Sein Transportunternehmen ist im Auftrag der LSW in Meitingen bereits seit etwa 20 Jahren tätig. Damit
das auch so bleibt, sollte geschmiert werden. „Dass das nicht hasenrein ist, war mir von Anfang an klar“, sagte der 74-Jährige vor Gericht. Doch sein Unternehmen mit rund 150 Mitarbeitern sei von den LSW abhängig. Um die Aufträge ausführen zu können, habe der Unternehmer Baumaschinen für mehrere Millionen Euro anschaffen müssen, die finanziert werden müssen. „Ich musste zahlen, sonst hätte ich mir gleich einen Strick nehmen können“, sagte der Angeklagte.

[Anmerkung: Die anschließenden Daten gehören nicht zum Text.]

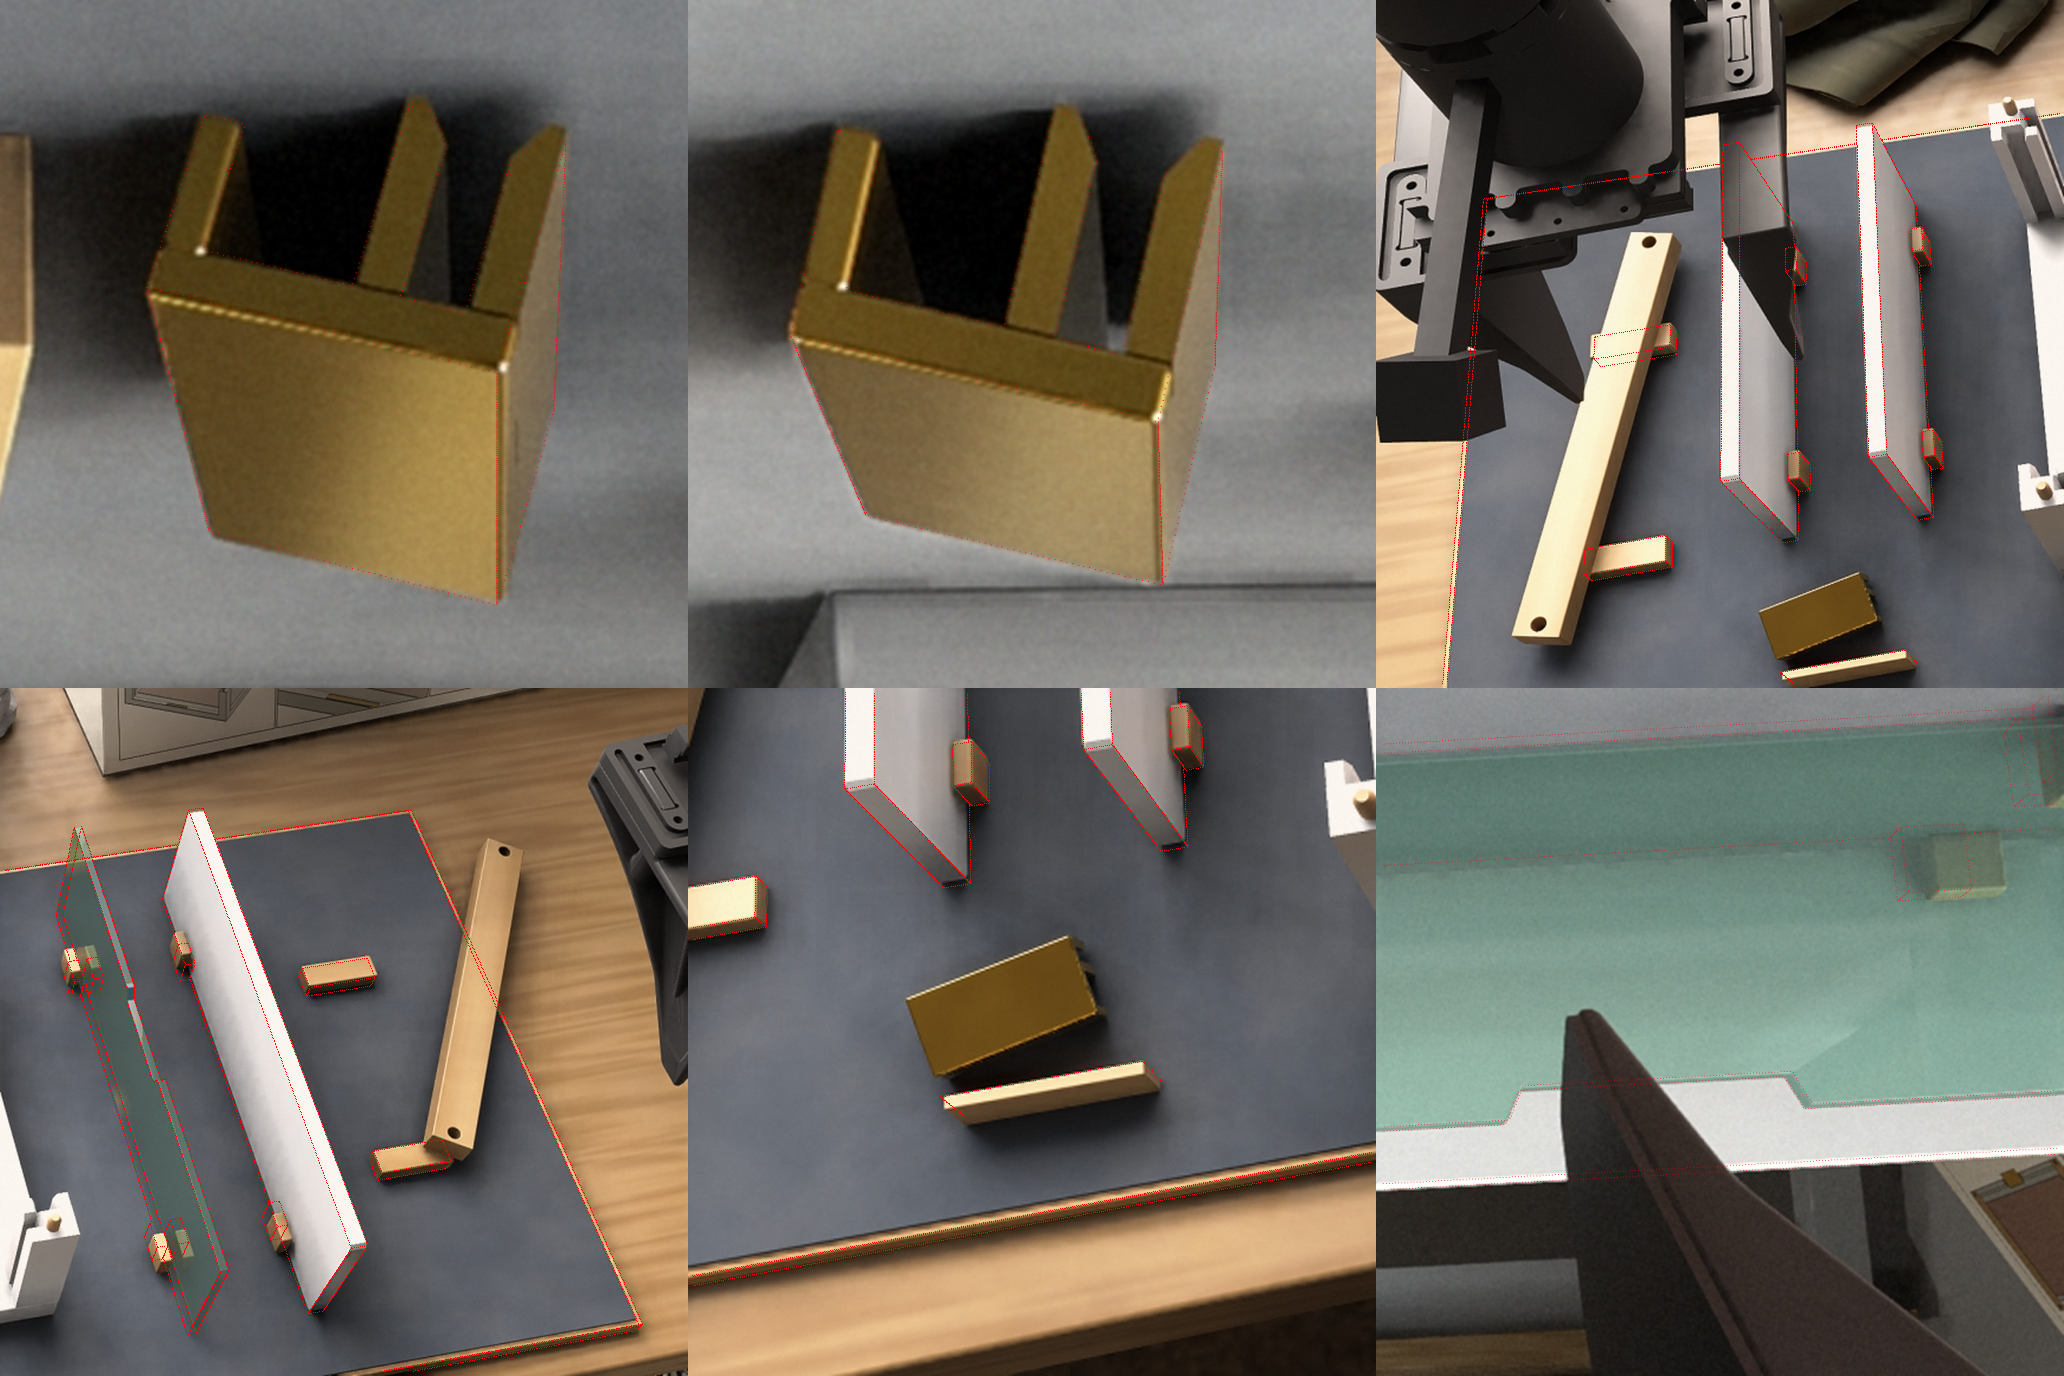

Aus Sicht der Verteidiger Alfred Meyerhuber und Johannes Kalb war deshalb klar, dass der Angeklagte in Wirklichkeit selbst Opfer und nicht Täter sei. Schließlich sei er erpresst worden. Hätte er nicht bezahlt, wäre sein Unternehmen bankrott und etliche Arbeitnehmer ohne Job gewesen, so die Argumentation der Verteidigung. Staatsanwältin Nazanin Mozaffari sah das anders. Zwar müsse berücksichtigt werden, dass der Angeklagte von Anfang an geständig und sehr kooperativ war. Allerdings sei dem Angeklagten klar gewesen, dass sein Handeln strafbar ist. Dass der 74-Jährige zu verurteilen ist, war daher auch für Richter Markus Eberhard keine Frage. Anders als seine Verteidiger die Situation darstellten, sei der Angeklagte nicht gezwungen gewesen, das Schmiergeld zu bezahlen. Schließlich sei nicht nur sein Unternehmen von der LSW abhängig, sondern auch umgekehrt. Verurteilt wurde der 74-Jährige schließlich zu einer Bewährungsstrafe von anderthalb Jahren Haft. Außerdem hat er eine Geldstrafe von 30.000 Euro zu bezahlen.